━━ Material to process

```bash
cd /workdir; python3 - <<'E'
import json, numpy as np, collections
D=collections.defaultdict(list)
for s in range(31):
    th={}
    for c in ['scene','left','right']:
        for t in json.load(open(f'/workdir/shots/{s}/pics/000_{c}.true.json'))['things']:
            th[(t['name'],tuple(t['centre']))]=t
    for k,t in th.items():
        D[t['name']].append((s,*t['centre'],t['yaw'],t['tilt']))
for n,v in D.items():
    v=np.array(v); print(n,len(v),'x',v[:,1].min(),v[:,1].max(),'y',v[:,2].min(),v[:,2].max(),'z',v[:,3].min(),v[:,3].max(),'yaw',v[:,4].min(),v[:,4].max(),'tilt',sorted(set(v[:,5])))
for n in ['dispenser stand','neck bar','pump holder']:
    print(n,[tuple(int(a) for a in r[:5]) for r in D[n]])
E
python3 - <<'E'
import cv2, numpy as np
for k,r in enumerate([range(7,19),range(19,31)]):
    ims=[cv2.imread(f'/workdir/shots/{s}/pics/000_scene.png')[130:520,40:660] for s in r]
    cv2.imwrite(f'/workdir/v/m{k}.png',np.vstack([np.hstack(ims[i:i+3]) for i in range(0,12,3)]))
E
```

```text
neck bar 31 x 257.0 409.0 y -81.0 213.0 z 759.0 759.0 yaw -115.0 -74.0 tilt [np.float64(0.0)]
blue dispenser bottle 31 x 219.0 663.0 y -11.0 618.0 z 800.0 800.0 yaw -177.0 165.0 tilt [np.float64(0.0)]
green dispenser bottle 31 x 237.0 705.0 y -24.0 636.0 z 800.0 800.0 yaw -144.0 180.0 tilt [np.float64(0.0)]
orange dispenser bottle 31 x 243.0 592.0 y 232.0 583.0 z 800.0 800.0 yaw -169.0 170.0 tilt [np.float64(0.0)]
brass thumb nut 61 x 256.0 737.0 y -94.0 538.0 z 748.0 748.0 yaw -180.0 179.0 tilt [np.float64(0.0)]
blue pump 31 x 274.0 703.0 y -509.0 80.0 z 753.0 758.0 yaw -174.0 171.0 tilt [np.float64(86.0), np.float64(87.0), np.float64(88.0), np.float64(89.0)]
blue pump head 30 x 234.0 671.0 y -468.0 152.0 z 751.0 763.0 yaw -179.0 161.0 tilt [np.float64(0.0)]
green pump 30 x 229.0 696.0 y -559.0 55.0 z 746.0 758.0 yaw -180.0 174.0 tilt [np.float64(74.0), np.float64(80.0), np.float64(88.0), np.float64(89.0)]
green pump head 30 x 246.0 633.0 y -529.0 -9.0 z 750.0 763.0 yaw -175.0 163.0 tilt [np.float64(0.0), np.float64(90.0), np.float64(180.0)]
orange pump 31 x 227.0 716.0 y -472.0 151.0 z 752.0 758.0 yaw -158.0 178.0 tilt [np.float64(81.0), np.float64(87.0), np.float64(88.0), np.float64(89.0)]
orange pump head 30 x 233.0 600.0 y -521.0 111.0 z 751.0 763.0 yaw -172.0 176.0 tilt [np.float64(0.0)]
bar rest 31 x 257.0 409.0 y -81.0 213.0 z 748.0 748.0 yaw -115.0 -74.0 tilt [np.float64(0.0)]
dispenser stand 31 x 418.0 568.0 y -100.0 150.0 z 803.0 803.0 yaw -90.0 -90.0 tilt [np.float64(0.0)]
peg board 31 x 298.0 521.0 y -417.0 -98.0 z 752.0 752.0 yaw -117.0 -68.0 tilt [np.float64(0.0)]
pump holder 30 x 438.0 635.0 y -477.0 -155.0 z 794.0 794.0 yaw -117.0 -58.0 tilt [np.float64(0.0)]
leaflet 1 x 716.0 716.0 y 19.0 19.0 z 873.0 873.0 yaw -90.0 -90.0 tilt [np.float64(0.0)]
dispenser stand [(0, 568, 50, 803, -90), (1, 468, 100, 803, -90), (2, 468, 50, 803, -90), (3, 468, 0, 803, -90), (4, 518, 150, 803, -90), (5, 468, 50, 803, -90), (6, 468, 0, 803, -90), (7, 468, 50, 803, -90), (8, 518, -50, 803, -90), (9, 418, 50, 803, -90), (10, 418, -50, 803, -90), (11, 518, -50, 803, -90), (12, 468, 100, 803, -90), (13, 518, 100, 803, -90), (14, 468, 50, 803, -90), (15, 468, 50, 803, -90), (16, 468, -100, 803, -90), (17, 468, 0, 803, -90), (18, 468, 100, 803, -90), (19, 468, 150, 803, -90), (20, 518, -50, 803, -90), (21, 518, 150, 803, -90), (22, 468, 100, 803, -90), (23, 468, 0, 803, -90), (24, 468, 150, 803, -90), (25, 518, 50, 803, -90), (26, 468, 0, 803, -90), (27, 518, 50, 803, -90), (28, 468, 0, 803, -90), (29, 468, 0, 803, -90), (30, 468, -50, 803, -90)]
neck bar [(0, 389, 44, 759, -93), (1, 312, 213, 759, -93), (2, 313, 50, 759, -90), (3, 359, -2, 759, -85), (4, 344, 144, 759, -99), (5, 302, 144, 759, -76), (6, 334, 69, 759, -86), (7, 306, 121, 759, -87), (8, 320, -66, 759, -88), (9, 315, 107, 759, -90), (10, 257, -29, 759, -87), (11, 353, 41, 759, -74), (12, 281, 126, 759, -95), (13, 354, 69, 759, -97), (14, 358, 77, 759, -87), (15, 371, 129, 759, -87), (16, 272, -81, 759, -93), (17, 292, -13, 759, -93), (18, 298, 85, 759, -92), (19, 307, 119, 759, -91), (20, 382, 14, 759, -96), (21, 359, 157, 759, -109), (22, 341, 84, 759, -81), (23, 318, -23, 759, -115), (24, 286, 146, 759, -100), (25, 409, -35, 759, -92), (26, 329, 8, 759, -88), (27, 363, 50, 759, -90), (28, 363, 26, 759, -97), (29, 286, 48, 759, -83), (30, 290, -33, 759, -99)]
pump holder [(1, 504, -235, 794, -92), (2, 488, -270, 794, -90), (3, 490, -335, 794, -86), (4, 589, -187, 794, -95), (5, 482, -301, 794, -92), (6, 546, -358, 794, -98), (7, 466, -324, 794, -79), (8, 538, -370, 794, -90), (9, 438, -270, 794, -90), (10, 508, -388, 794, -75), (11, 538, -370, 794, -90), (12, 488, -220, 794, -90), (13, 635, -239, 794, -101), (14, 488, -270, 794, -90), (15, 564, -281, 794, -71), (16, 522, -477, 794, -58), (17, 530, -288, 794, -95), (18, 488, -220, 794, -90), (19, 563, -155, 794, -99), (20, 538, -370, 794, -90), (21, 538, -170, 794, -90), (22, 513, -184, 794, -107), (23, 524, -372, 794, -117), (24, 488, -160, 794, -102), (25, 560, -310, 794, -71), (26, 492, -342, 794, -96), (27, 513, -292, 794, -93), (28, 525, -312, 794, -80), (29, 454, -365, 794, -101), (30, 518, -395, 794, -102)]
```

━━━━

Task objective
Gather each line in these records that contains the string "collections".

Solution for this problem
import json, numpy as np, collections
D=collections.defaultdict(list)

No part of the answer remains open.